Через четыре дня Пушкин лежал в гробу.

Брюллов прожил в Петербурге до 1849 г. Много работал и как художник и как профессор Академии, в которую был назначен немедленно по приезде. Сошелся с композитором Глинкой и писателем Кукольником. Они были неразлучны, и все трое пили жестоко. Брюллов был невысокого роста, коротконогий; чтоб казаться выше, носил высокие каблуки; на плотном туловище с выступавшим брюшком сидела прекрасная античная голова, напоминавшая голову Аполлона Бельведерского; Брюллов и прическу себе делал, как у Аполлона. Много читал, был образован, говорил остроумно и ярко.
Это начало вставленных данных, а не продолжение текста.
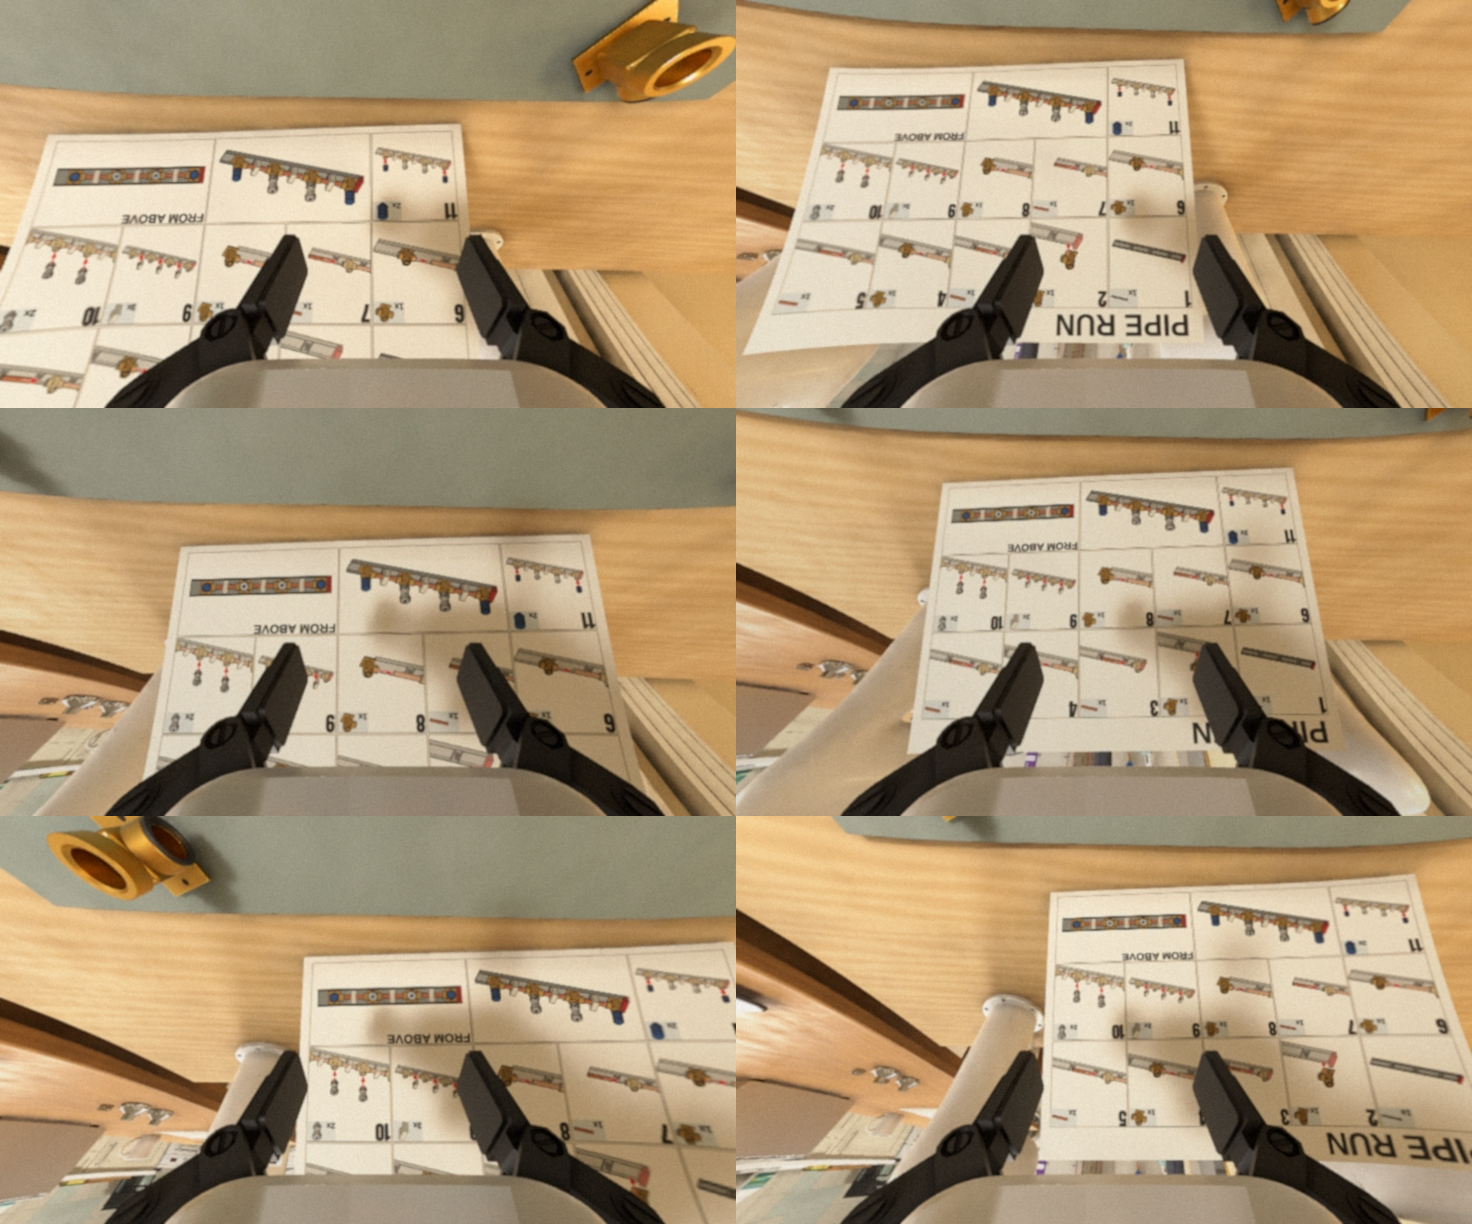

О Рембрандте, например, отзывался, что он «похитил солнечный луч»; об одной англичанке-портретистке: «Талант есть, но в портретах ее нет костей: одно мясо». О ком-то выразился: «Он очень слезлив, но когда и плачет, то кажется, что из глаз слюнки текут». По поводу заказанной ему Николаем картины «Осада Пскова» с раздражением говорил: «Ну, что я поделаю с этими русскими дураками в армяках? Только на колени могу их поставить!» Поправляя этюд ученика, Брюллов в нескольких местах чуть тронул его, и плохой, мертвый этюд вдруг ожил. «Вот чуть-чуть тронули, и все изменилось», – сказал ученик. «Искусство начинается там, где начинается чуть-чуть», – ответил Брюллов. Любил показывать свою силу и крепость. В веселые минуты изумлял звукоподражательной и мимической способностями. Например, представлял целый фейерверк с ракетами, рассыпающимися звездочками, римскими свечами, бураками и фонтанами; изображал движениями лица восхождение солнца, закрытие его тучами, потом гром и молнию и доводил собеседников до истерического хохота. Был скупенек, к концу жизни накопил большой капитал. Своих знакомых, даже таких, как Глинка и Пушкин, норовил принимать по утрам, так как вечером нужно было хоть чай подать. Ученику своему Михайлову поручил сделать заказанную ему самому копию с Доменикино, деньги получил, но Михайлову ничего не дал и сказал:

– Ты, Гриша, пропьешь.

Выражался цинично. Уже сильно поживший, обрюзгший от пьянства и сифилиса, женился на хорошенькой восемнадцатилетней немке. Знакомя сестру свою с невестой, говорил:

– Посмотри, сестра, что это за прелесть! Совершенный идеальчик. Только этот идеальчик надо поскорее под одеяльчик.

В 1849 г. Брюллов уехал лечиться на о. Мадеру. Умер в Италии, в местечке Марчиано около Рима.

Василий Андреевич Тропинин

(1776–1857)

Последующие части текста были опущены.